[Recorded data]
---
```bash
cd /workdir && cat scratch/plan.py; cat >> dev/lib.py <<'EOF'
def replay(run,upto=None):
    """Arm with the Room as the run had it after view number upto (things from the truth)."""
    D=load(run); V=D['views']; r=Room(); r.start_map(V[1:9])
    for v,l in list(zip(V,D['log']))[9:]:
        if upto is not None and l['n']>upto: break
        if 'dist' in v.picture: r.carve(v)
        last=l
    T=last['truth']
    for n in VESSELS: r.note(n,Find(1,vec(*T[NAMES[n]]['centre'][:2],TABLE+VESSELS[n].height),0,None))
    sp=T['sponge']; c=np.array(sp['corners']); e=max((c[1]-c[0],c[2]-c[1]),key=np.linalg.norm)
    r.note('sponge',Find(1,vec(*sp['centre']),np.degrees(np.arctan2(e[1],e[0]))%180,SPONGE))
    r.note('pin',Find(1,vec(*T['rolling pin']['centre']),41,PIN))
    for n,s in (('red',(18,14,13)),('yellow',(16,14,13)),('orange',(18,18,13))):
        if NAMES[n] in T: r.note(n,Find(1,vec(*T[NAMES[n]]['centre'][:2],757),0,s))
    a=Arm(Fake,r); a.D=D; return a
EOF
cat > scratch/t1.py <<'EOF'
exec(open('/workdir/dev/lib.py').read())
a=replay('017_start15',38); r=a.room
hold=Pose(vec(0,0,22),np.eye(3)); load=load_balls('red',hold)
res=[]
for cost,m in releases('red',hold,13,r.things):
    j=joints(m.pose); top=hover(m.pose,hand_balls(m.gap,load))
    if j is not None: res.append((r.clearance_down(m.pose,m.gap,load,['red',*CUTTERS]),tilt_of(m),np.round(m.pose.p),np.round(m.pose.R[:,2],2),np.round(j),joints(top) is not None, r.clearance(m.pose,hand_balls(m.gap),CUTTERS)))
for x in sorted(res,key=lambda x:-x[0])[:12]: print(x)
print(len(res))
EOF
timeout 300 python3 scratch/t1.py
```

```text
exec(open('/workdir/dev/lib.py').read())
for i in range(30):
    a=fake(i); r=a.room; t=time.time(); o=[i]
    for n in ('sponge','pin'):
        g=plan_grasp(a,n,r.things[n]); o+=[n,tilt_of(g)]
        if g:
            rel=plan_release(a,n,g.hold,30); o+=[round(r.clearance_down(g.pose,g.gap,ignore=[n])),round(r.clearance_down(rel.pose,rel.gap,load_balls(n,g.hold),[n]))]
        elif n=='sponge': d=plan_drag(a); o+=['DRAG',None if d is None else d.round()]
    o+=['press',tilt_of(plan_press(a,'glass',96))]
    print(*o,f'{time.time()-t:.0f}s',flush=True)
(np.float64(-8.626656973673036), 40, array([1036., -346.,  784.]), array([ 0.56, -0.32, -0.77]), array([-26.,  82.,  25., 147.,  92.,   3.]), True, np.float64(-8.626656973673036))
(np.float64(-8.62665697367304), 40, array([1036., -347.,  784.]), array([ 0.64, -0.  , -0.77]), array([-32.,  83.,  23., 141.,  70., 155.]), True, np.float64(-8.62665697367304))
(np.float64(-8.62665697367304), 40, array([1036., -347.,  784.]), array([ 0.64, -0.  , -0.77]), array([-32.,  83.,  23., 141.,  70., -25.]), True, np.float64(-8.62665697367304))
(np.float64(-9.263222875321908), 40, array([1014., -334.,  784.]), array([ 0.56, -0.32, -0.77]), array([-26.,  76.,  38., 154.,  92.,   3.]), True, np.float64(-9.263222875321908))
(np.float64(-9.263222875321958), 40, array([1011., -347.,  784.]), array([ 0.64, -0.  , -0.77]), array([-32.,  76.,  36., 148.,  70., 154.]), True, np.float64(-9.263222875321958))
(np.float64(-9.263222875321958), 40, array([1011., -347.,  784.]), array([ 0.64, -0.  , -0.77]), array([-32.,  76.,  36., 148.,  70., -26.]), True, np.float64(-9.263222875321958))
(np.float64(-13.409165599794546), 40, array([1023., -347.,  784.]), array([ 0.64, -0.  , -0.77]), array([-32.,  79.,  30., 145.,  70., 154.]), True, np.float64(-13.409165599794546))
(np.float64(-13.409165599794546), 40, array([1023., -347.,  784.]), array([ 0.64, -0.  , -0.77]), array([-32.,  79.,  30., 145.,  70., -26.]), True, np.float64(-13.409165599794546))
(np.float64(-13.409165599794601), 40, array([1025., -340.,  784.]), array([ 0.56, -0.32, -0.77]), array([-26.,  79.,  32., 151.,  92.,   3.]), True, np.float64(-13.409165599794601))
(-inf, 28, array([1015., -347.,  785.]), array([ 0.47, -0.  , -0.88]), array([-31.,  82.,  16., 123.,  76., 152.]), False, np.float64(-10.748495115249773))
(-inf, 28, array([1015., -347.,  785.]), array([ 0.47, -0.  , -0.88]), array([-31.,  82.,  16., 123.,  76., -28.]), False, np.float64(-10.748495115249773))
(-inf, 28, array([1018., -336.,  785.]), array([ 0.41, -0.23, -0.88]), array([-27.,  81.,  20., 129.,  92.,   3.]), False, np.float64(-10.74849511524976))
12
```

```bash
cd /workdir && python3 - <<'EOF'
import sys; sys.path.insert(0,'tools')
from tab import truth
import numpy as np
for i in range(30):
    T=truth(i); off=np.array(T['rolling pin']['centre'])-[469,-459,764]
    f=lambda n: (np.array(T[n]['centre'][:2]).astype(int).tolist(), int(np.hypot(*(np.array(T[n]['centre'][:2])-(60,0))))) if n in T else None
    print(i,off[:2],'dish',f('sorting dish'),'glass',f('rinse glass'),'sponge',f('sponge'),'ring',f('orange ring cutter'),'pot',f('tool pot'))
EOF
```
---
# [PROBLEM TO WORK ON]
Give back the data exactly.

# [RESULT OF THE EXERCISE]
```bash
cd /workdir && cat scratch/plan.py; cat >> dev/lib.py <<'EOF'
def replay(run,upto=None):
    """Arm with the Room as the run had it after view number upto (things from the truth)."""
    D=load(run); V=D['views']; r=Room(); r.start_map(V[1:9])
    for v,l in list(zip(V,D['log']))[9:]:
        if upto is not None and l['n']>upto: break
        if 'dist' in v.picture: r.carve(v)
        last=l
    T=last['truth']
    for n in VESSELS: r.note(n,Find(1,vec(*T[NAMES[n]]['centre'][:2],TABLE+VESSELS[n].height),0,None))
    sp=T['sponge']; c=np.array(sp['corners']); e=max((c[1]-c[0],c[2]-c[1]),key=np.linalg.norm)
    r.note('sponge',Find(1,vec(*sp['centre']),np.degrees(np.arctan2(e[1],e[0]))%180,SPONGE))
    r.note('pin',Find(1,vec(*T['rolling pin']['centre']),41,PIN))
    for n,s in (('red',(18,14,13)),('yellow',(16,14,13)),('orange',(18,18,13))):
        if NAMES[n] in T: r.note(n,Find(1,vec(*T[NAMES[n]]['centre'][:2],757),0,s))
    a=Arm(Fake,r); a.D=D; return a
EOF
cat > scratch/t1.py <<'EOF'
exec(open('/workdir/dev/lib.py').read())
a=replay('017_start15',38); r=a.room
hold=Pose(vec(0,0,22),np.eye(3)); load=load_balls('red',hold)
res=[]
for cost,m in releases('red',hold,13,r.things):
    j=joints(m.pose); top=hover(m.pose,hand_balls(m.gap,load))
    if j is not None: res.append((r.clearance_down(m.pose,m.gap,load,['red',*CUTTERS]),tilt_of(m),np.round(m.pose.p),np.round(m.pose.R[:,2],2),np.round(j),joints(top) is not None, r.clearance(m.pose,hand_balls(m.gap),CUTTERS)))
for x in sorted(res,key=lambda x:-x[0])[:12]: print(x)
print(len(res))
EOF
timeout 300 python3 scratch/t1.py
```

```text
exec(open('/workdir/dev/lib.py').read())
for i in range(30):
    a=fake(i); r=a.room; t=time.time(); o=[i]
    for n in ('sponge','pin'):
        g=plan_grasp(a,n,r.things[n]); o+=[n,tilt_of(g)]
        if g:
            rel=plan_release(a,n,g.hold,30); o+=[round(r.clearance_down(g.pose,g.gap,ignore=[n])),round(r.clearance_down(rel.pose,rel.gap,load_balls(n,g.hold),[n]))]
        elif n=='sponge': d=plan_drag(a); o+=['DRAG',None if d is None else d.round()]
    o+=['press',tilt_of(plan_press(a,'glass',96))]
    print(*o,f'{time.time()-t:.0f}s',flush=True)
(np.float64(-8.626656973673036), 40, array([1036., -346.,  784.]), array([ 0.56, -0.32, -0.77]), array([-26.,  82.,  25., 147.,  92.,   3.]), True, np.float64(-8.626656973673036))
(np.float64(-8.62665697367304), 40, array([1036., -347.,  784.]), array([ 0.64, -0.  , -0.77]), array([-32.,  83.,  23., 141.,  70., 155.]), True, np.float64(-8.62665697367304))
(np.float64(-8.62665697367304), 40, array([1036., -347.,  784.]), array([ 0.64, -0.  , -0.77]), array([-32.,  83.,  23., 141.,  70., -25.]), True, np.float64(-8.62665697367304))
(np.float64(-9.263222875321908), 40, array([1014., -334.,  784.]), array([ 0.56, -0.32, -0.77]), array([-26.,  76.,  38., 154.,  92.,   3.]), True, np.float64(-9.263222875321908))
(np.float64(-9.263222875321958), 40, array([1011., -347.,  784.]), array([ 0.64, -0.  , -0.77]), array([-32.,  76.,  36., 148.,  70., 154.]), True, np.float64(-9.263222875321958))
(np.float64(-9.263222875321958), 40, array([1011., -347.,  784.]), array([ 0.64, -0.  , -0.77]), array([-32.,  76.,  36., 148.,  70., -26.]), True, np.float64(-9.263222875321958))
(np.float64(-13.409165599794546), 40, array([1023., -347.,  784.]), array([ 0.64, -0.  , -0.77]), array([-32.,  79.,  30., 145.,  70., 154.]), True, np.float64(-13.409165599794546))
(np.float64(-13.409165599794546), 40, array([1023., -347.,  784.]), array([ 0.64, -0.  , -0.77]), array([-32.,  79.,  30., 145.,  70., -26.]), True, np.float64(-13.409165599794546))
(np.float64(-13.409165599794601), 40, array([1025., -340.,  784.]), array([ 0.56, -0.32, -0.77]), array([-26.,  79.,  32., 151.,  92.,   3.]), True, np.float64(-13.409165599794601))
(-inf, 28, array([1015., -347.,  785.]), array([ 0.47, -0.  , -0.88]), array([-31.,  82.,  16., 123.,  76., 152.]), False, np.float64(-10.748495115249773))
(-inf, 28, array([1015., -347.,  785.]), array([ 0.47, -0.  , -0.88]), array([-31.,  82.,  16., 123.,  76., -28.]), False, np.float64(-10.748495115249773))
(-inf, 28, array([1018., -336.,  785.]), array([ 0.41, -0.23, -0.88]), array([-27.,  81.,  20., 129.,  92.,   3.]), False, np.float64(-10.74849511524976))
12
```

```bash
cd /workdir && python3 - <<'EOF'
import sys; sys.path.insert(0,'tools')
from tab import truth
import numpy as np
for i in range(30):
    T=truth(i); off=np.array(T['rolling pin']['centre'])-[469,-459,764]
    f=lambda n: (np.array(T[n]['centre'][:2]).astype(int).tolist(), int(np.hypot(*(np.array(T[n]['centre'][:2])-(60,0))))) if n in T else None
    print(i,off[:2],'dish',f('sorting dish'),'glass',f('rinse glass'),'sponge',f('sponge'),'ring',f('orange ring cutter'),'pot',f('tool pot'))
EOF
```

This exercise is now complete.